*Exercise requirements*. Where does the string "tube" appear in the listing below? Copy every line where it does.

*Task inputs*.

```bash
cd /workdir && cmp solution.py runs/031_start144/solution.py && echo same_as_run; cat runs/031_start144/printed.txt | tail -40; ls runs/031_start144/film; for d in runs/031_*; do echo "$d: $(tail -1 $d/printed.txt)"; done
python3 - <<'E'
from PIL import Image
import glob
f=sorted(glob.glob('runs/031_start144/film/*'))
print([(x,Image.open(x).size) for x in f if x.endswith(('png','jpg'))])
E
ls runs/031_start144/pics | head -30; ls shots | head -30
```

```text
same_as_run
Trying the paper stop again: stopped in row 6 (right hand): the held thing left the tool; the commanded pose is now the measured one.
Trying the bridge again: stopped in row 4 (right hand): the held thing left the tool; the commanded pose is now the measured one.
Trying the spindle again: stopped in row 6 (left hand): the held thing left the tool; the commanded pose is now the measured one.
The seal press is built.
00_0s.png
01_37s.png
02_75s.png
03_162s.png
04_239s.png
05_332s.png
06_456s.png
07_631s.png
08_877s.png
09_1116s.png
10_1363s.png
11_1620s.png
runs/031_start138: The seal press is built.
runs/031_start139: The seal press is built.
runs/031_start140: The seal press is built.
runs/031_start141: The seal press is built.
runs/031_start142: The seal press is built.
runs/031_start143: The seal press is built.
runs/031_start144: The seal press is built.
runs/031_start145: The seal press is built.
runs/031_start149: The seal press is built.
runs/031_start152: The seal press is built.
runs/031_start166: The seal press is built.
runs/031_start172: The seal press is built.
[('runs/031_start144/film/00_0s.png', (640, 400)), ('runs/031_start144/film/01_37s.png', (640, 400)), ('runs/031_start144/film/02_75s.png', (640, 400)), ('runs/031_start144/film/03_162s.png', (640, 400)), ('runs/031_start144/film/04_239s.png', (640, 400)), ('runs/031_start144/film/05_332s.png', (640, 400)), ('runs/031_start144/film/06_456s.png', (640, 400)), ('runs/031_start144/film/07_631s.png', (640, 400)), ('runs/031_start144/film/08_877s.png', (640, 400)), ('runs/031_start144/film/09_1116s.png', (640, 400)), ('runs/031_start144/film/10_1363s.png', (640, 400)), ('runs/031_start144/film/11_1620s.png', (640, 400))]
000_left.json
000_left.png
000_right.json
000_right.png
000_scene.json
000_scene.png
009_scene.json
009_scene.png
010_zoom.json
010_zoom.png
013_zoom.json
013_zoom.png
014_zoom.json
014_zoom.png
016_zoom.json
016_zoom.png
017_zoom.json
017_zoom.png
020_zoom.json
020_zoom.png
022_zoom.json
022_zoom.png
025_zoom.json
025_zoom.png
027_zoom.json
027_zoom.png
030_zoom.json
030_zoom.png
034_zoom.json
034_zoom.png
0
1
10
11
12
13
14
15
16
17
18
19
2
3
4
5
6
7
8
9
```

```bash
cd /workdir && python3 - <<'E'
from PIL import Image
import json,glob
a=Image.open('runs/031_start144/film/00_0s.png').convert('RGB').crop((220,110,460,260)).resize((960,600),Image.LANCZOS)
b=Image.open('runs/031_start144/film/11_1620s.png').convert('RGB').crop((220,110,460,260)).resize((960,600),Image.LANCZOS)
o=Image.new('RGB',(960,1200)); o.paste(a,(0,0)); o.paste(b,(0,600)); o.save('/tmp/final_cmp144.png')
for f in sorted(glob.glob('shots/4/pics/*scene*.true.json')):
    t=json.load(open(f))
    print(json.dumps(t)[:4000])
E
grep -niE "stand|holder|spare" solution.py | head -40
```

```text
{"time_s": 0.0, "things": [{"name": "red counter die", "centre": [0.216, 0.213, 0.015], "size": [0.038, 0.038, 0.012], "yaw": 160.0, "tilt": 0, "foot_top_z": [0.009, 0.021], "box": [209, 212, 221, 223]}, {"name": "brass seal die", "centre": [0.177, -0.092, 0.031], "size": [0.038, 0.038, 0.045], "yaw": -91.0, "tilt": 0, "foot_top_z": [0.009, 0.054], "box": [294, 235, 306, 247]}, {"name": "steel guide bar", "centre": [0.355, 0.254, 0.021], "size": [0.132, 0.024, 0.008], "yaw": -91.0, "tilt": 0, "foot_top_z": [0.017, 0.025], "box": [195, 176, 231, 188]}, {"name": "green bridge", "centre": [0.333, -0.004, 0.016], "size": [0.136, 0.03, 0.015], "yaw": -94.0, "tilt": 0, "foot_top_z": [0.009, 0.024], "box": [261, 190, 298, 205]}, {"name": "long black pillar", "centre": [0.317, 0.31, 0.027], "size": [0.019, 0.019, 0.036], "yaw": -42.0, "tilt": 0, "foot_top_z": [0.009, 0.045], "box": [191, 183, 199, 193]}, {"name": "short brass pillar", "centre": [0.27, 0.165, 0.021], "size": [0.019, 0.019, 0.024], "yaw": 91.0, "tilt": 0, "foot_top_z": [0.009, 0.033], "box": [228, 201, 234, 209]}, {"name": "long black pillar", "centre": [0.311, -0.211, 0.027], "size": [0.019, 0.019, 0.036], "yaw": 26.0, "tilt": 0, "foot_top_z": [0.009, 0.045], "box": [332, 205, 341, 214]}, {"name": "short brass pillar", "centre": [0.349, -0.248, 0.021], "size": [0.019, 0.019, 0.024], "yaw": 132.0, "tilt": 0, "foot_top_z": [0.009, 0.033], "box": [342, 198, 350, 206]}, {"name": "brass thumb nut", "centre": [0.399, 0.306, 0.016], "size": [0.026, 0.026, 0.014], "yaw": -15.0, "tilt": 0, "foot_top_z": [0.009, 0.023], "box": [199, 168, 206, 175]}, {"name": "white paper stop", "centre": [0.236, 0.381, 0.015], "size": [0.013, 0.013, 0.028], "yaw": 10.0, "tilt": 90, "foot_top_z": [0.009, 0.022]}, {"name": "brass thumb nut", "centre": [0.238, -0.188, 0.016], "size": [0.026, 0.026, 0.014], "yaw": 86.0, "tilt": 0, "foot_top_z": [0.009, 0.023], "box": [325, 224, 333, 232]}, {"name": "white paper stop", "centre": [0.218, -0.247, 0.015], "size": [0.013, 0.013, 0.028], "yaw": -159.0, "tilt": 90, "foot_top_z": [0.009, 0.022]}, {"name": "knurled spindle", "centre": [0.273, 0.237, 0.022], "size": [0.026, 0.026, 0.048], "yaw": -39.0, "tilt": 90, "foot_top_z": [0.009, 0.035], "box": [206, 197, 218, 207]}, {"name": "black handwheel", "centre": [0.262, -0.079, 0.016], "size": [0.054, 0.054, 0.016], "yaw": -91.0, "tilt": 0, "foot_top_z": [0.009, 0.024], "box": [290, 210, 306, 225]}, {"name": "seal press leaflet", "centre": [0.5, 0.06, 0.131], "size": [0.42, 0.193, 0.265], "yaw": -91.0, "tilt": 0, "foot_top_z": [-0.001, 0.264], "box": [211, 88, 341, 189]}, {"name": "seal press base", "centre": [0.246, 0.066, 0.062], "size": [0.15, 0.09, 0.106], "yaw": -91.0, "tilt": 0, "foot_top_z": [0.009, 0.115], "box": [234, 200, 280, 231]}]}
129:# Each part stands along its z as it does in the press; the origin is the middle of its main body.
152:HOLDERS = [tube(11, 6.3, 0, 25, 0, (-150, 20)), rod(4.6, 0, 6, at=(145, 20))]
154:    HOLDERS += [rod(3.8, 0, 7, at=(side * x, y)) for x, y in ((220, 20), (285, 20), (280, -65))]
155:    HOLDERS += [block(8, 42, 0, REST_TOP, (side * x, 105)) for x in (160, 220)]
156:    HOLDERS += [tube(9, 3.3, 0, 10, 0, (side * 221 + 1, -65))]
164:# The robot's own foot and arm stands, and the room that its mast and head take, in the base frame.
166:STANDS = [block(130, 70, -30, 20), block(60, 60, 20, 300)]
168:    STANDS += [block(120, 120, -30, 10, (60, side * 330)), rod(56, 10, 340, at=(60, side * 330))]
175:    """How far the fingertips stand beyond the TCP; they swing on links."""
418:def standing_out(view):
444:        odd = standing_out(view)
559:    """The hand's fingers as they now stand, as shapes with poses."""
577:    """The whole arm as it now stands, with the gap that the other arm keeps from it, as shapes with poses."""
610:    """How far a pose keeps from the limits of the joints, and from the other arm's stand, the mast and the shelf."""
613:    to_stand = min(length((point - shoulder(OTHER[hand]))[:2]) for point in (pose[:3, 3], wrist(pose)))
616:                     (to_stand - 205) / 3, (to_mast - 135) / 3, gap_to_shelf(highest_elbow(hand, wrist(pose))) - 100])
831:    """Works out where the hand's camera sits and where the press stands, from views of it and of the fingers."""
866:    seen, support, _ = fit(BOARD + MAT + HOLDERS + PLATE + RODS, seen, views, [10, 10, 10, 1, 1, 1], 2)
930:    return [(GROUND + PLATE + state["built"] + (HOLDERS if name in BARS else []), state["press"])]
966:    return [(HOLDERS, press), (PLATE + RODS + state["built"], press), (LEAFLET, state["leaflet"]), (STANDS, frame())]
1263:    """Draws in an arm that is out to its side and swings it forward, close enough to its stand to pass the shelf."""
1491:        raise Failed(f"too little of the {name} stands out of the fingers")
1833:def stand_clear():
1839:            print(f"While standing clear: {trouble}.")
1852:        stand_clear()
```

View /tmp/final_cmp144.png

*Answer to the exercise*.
152:HOLDERS = [tube(11, 6.3, 0, 25, 0, (-150, 20)), rod(4.6, 0, 6, at=(145, 20))]
156:    HOLDERS += [tube(9, 3.3, 0, 10, 0, (side * 221 + 1, -65))]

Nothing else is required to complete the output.